Aquella pelea había sido de cuatro contra uno. Valmiro había pensado que sus hombres estarían en desventaja, ya que sólo eran tres. Para igualar las probabilidades, este toro era más pequeño.

―¡
Vamos!

La orden de Valmiro provocó más ira en el toro que en los tres hombres. Así comenzó una loca cacería bajo la lluvia. Los hombres embarrados trataban desesperadamente de evitar las feroces embestidas del toro negro;
El Casco, el más ligero, se aferraba a su lomo y le clavaba salvajemente el cuchillo de bowie en el costado. La sangre brotó de las heridas, salpicando el suelo húmedo.

Chatarra se colocó frente al toro, le clavó el cuchillo en la frente e intentó partirle el grueso cráneo.

El toro resopló como un motor escupiendo gases de escape, sacudió la cabeza y levantó a
Chatarra, que seguía sujetando el mango del cuchillo clavado en la frente del animal. El hombre de más de ciento cincuenta kilos sintió que sus pies abandonaban el suelo.

El Mamut arremetió por la izquierda y clavó el cuchillo en un costado del cuello del toro. Cortó la arteria y la hoja llegó hasta las vértebras, pero la criatura no cedió.

Los tres se aferraron al toro con todas sus fuerzas para evitar que los arrojara. La lluvia enjuagaba la sangre que decoraba sus rostros, sólo para dar paso a más sangre. Era una plaza de toros sin vítores, ocupada por matadores aficionados en apuros.

Bajo oscuras nubes de tormenta, en el corral de automóviles se desarrollaba una batalla de la Edad de Piedra. El hambre, la caza, la sangre de sus presas: instintos profundos y eternos se canalizaban, dando lugar a un tipo especial de parentesco. Si combinamos nuestras habilidades, seremos más fuertes que esta enorme bestia. Somos especiales. Somos familia.

Somos familia.

El hechizo que les enseñó El Cocinero, por breve que fuera, adquirió un poder mágico al fundirse con la sangre del toro sacrificado. Se grabó en lo más profundo de sus conciencias. Ésta era también la fuente de la grandeza de los aztecas, ofrecidos a los dioses con corazones humanos encima del teocalli.

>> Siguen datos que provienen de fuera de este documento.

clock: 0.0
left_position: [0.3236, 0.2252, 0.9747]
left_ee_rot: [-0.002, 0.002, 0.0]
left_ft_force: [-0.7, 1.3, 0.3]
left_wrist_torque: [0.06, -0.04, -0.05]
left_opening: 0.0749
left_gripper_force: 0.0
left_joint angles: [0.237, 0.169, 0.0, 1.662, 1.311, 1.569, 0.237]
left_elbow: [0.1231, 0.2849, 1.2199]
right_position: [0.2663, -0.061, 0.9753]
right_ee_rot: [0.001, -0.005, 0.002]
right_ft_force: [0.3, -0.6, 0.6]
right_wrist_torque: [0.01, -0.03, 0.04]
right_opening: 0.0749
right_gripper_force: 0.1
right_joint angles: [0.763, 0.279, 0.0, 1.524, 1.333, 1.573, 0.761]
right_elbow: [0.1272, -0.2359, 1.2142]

Chatarra soltó el cuchillo bowie clavado en la frente del toro y le agarró los cuernos.

―Dame tu cuchillo ―le dijo a
El Casco, que seguía colgado del lomo del toro.

En cuanto le llegó el cuchillo, Catarra lo agarró con ambas manos y, como si estuviera blandiendo un hacha, clavó la punta en la cabeza del toro de lidia con todas sus fuerzas.

El fino cuchillo bowie de
La Cerámica, fabricado en su taller de Odasakae, partió el grueso cráneo y destrozó los nervios craneales. El toro tropezó y cayó. El Casco habría quedado atrapado bajo el animal si no hubiera saltado.

El toro se quedó quieto. Tres hombres cubiertos de sangre y barro miraban al cielo lluvioso, con las extremidades extendidas, y respiraban agitadamente. La sangre del animal se acumulaba en el suelo, tiñendo de rojo la tierra húmeda.

Chatarra fue el primero en reír, y los otros dos le siguieron. Las gotas se hicieron cada vez más grandes, cayendo en cascada sobre los montones de chatarra del patio y convirtiendo la tierra desnuda en lodo. Entonces empezó de verdad la tormenta.